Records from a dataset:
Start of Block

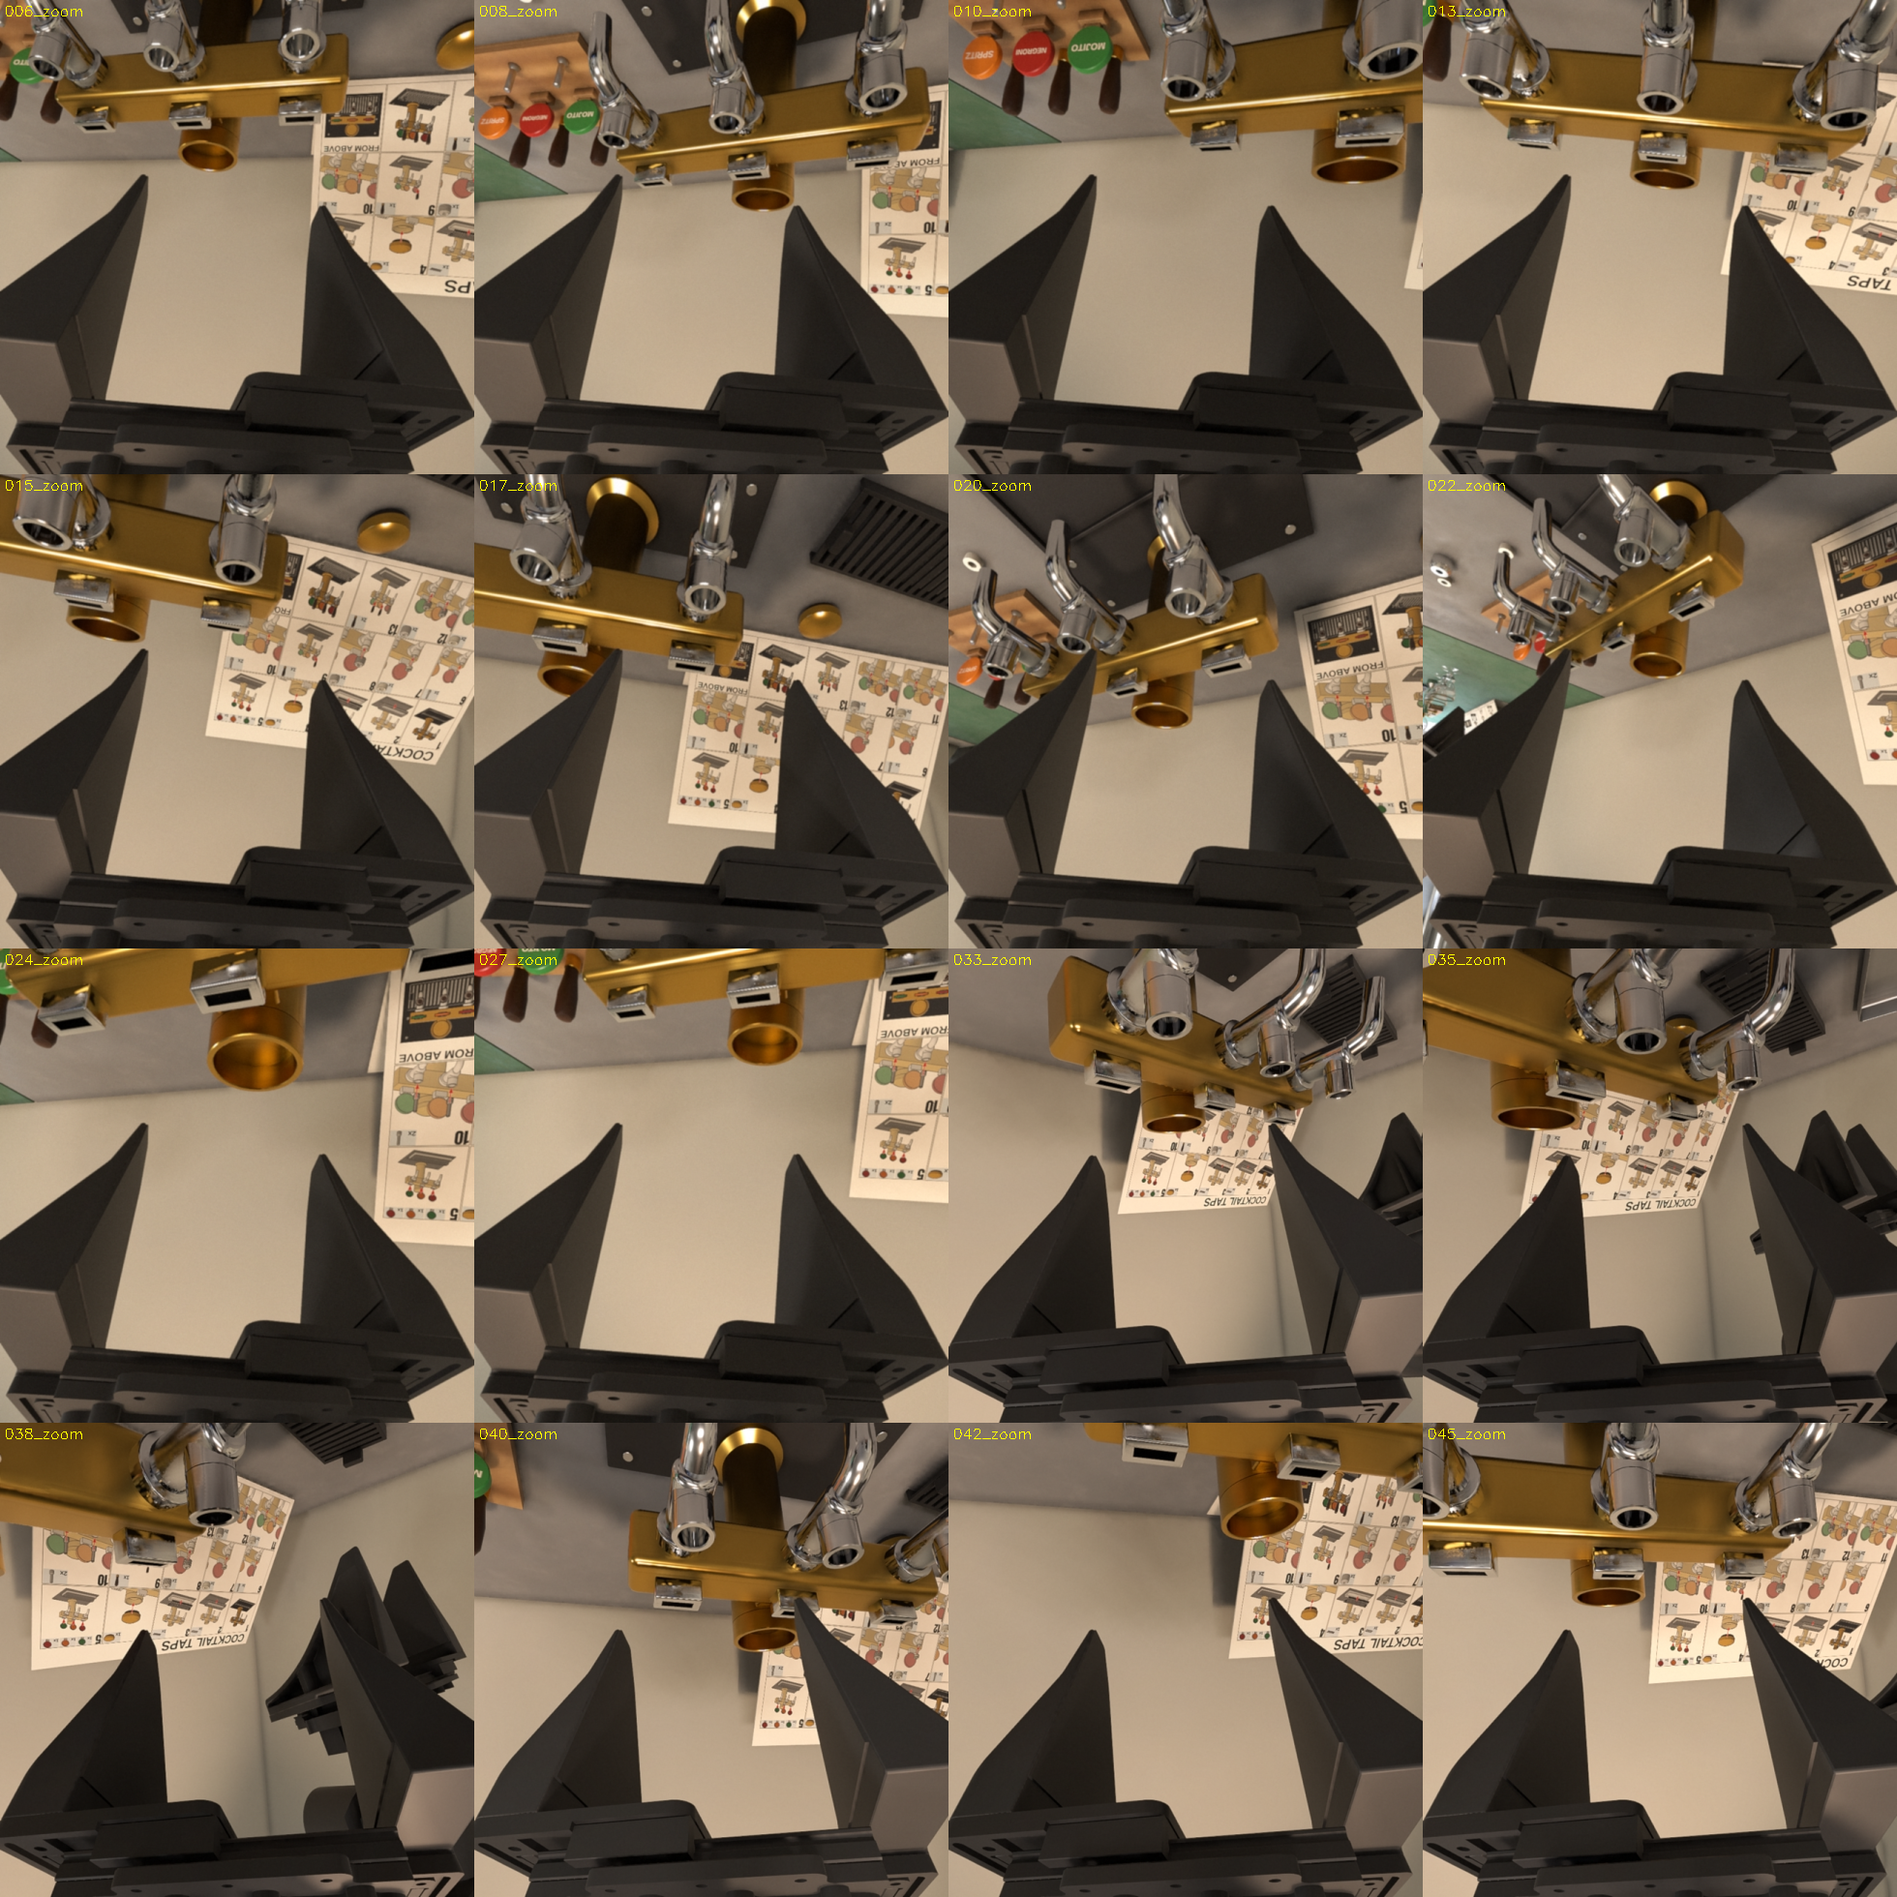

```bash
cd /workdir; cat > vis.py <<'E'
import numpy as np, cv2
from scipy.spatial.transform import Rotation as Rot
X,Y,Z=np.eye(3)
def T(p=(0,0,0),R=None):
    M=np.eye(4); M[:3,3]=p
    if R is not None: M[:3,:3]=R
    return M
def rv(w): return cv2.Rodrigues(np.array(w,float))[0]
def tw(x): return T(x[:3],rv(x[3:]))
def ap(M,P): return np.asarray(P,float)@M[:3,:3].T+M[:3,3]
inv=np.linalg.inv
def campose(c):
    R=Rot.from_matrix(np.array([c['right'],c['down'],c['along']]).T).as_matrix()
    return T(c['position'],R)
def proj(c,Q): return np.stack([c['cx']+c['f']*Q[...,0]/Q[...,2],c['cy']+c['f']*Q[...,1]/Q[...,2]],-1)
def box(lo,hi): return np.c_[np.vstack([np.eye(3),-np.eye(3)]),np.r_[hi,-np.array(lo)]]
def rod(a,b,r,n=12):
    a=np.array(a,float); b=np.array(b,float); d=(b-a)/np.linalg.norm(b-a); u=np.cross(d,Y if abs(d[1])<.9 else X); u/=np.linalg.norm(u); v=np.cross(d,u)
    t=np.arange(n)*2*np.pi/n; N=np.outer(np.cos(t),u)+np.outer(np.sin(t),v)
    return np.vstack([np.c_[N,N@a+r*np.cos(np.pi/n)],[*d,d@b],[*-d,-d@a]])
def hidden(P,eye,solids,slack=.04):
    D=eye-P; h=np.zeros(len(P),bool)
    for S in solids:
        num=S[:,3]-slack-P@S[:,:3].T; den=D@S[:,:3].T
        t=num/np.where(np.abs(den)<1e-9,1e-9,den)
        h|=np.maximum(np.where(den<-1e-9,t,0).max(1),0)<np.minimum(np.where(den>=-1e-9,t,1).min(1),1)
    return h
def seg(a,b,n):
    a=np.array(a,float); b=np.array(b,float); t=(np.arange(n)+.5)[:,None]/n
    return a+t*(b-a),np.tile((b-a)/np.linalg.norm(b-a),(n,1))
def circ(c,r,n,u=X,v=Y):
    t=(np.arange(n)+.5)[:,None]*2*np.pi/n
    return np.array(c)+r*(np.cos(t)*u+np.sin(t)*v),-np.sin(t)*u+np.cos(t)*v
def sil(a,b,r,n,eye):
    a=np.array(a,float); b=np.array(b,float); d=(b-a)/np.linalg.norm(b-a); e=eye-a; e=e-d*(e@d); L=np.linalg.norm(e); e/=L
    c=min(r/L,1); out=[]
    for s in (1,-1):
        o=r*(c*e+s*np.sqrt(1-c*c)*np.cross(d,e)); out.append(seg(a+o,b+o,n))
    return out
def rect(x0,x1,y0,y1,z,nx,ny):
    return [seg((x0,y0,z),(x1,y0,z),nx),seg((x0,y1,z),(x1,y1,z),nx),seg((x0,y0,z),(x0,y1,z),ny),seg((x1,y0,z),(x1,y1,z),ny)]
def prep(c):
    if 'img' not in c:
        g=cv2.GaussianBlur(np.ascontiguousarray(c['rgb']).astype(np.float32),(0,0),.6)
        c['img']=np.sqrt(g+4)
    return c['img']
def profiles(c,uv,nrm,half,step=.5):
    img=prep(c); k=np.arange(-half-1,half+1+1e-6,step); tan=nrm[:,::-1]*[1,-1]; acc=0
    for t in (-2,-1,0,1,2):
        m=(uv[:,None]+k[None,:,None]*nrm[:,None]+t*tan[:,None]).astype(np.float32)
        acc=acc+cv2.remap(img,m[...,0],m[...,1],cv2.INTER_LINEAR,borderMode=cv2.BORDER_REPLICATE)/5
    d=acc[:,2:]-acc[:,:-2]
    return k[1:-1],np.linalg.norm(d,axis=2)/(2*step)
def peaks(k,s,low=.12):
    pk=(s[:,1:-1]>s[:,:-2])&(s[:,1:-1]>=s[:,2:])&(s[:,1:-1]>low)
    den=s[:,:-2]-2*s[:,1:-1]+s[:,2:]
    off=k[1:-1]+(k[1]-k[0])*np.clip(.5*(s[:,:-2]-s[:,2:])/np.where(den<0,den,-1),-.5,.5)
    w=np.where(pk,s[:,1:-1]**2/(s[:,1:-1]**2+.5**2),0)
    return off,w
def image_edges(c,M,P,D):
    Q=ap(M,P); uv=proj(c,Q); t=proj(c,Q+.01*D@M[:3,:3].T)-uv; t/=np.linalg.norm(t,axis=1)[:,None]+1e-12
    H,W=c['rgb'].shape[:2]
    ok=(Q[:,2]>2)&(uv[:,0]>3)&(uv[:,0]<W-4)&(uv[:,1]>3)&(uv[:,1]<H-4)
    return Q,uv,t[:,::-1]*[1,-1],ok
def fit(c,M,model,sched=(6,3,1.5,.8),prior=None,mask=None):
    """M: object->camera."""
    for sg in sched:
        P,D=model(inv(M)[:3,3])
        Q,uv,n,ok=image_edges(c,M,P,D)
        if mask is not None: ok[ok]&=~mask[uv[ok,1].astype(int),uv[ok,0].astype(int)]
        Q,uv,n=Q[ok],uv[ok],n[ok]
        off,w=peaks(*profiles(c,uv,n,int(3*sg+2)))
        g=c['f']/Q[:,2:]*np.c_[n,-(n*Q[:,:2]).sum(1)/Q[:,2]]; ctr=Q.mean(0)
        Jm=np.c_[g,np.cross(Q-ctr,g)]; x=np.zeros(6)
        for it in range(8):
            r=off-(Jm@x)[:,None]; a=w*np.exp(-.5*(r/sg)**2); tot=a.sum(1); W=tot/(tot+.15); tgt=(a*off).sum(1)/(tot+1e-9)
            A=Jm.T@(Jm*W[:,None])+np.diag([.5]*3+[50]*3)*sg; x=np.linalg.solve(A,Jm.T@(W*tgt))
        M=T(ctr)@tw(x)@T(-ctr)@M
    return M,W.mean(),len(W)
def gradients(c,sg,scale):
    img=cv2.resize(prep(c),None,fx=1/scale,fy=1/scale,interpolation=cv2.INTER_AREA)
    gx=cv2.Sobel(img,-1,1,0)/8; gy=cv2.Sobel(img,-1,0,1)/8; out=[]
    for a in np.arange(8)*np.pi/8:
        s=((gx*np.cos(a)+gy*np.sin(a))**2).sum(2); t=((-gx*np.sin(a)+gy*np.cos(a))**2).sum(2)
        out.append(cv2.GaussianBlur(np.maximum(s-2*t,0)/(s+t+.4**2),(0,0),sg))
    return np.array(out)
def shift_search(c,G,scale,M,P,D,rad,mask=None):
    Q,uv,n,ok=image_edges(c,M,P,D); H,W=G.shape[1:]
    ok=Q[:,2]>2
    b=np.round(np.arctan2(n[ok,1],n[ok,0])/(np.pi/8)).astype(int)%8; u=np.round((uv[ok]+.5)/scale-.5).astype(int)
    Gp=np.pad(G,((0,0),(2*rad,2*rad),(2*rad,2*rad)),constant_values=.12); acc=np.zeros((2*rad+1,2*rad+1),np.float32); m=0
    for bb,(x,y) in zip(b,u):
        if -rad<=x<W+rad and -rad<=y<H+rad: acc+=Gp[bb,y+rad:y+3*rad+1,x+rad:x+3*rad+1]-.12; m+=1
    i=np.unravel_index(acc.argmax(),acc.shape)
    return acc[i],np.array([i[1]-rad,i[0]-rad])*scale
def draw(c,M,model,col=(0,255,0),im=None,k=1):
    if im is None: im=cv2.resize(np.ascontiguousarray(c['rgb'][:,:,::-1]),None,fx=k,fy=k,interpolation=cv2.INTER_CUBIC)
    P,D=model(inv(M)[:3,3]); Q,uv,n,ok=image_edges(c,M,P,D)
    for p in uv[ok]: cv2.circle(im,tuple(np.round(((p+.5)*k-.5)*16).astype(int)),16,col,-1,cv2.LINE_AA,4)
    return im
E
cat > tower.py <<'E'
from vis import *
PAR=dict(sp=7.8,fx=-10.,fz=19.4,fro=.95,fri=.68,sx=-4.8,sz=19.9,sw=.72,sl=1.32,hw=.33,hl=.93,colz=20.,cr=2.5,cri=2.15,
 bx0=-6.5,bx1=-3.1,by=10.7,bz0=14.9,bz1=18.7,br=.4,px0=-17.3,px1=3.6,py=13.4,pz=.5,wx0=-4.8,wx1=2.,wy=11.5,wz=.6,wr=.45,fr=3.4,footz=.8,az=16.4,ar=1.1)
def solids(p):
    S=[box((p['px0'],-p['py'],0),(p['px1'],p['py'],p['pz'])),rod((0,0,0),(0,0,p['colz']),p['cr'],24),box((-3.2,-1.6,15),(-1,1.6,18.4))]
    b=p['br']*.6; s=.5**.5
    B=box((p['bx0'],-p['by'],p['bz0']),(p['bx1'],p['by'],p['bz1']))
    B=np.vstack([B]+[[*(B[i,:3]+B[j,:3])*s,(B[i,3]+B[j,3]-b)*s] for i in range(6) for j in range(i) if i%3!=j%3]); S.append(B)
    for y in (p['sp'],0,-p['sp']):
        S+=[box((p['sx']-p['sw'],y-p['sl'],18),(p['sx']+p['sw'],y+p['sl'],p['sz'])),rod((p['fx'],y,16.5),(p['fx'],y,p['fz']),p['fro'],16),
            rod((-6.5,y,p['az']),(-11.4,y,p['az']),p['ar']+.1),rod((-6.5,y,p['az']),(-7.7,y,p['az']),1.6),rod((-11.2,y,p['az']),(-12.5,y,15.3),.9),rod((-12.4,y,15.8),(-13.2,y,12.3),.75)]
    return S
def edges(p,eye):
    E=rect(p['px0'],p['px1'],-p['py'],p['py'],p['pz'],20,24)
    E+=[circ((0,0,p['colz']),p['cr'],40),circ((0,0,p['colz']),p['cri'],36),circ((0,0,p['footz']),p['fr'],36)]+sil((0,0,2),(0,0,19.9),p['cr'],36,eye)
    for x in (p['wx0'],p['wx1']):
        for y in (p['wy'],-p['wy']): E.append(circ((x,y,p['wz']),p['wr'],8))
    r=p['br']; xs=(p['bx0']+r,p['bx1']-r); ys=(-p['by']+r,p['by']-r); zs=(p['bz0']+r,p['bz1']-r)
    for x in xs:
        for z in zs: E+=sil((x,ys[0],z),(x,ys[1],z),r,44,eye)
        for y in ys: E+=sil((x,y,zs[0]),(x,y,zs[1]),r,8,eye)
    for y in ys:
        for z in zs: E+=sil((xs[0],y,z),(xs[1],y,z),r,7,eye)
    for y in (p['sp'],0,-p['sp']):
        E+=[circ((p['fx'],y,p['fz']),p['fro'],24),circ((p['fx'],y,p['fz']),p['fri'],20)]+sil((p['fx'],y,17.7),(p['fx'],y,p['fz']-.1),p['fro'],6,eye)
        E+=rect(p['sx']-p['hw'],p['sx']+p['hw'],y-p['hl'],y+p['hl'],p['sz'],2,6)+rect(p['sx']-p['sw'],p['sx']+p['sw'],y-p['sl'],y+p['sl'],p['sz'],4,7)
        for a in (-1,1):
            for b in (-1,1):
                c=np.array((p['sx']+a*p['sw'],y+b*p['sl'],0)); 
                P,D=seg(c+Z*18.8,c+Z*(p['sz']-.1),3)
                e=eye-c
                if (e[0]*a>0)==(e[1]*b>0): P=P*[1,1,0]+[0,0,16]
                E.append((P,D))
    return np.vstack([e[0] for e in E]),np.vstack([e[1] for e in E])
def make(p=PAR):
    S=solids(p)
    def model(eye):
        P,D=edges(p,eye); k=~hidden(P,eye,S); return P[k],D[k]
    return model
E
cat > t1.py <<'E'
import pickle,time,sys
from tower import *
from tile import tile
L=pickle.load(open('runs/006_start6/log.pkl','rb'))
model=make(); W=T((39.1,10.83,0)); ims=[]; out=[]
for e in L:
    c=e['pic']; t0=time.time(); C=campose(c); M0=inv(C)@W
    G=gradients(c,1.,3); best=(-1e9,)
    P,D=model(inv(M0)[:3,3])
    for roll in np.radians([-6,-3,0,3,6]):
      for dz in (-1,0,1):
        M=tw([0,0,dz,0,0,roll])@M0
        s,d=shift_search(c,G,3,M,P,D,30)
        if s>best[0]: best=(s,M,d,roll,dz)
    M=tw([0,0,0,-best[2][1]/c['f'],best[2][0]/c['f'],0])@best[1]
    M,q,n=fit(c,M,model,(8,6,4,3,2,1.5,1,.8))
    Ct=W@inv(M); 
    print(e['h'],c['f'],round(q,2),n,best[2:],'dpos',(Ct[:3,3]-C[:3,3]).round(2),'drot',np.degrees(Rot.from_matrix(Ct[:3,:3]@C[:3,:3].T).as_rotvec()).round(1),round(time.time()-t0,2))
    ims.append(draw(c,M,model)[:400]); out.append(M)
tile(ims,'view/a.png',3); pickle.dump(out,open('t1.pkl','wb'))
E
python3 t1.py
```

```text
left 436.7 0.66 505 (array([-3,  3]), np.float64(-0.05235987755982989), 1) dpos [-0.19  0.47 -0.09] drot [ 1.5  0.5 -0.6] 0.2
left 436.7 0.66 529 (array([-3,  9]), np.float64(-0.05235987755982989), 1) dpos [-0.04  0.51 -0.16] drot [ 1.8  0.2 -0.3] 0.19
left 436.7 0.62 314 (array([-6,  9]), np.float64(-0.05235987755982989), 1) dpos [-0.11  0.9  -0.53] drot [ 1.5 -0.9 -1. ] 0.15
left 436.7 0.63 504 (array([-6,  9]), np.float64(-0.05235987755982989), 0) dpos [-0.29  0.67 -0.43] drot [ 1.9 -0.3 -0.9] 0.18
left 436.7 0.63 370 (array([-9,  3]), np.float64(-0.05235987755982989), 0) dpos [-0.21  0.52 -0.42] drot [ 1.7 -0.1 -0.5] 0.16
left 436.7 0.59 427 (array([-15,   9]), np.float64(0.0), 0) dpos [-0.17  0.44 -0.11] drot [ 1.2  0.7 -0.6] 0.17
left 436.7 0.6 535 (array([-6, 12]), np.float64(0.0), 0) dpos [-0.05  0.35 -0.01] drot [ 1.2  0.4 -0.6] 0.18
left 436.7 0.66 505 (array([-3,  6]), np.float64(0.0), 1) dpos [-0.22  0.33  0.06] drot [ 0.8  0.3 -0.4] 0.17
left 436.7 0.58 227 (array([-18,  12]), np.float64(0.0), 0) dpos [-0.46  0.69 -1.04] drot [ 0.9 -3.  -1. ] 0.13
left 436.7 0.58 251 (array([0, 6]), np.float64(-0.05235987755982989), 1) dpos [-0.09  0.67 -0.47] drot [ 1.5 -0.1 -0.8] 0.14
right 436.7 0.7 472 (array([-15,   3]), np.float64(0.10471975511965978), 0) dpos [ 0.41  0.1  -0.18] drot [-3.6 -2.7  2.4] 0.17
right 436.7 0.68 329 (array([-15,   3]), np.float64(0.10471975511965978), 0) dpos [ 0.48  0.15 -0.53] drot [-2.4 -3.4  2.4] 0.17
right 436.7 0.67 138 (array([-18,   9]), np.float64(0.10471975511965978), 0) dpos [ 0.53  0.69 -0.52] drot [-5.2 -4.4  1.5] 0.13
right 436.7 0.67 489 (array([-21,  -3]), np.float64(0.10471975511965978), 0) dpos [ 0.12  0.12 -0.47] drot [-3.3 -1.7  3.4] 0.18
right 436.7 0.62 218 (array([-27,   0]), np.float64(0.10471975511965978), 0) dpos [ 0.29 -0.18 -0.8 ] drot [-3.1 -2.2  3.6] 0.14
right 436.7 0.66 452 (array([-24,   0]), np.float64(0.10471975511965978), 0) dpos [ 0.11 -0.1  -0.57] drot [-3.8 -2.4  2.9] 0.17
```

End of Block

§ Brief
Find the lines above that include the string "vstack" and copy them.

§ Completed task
def box(lo,hi): return np.c_[np.vstack([np.eye(3),-np.eye(3)]),np.r_[hi,-np.array(lo)]]
    return np.vstack([np.c_[N,N@a+r*np.cos(np.pi/n)],[*d,d@b],[*-d,-d@a]])
    B=np.vstack([B]+[[*(B[i,:3]+B[j,:3])*s,(B[i,3]+B[j,3]-b)*s] for i in range(6) for j in range(i) if i%3!=j%3]); S.append(B)
    return np.vstack([e[0] for e in E]),np.vstack([e[1] for e in E])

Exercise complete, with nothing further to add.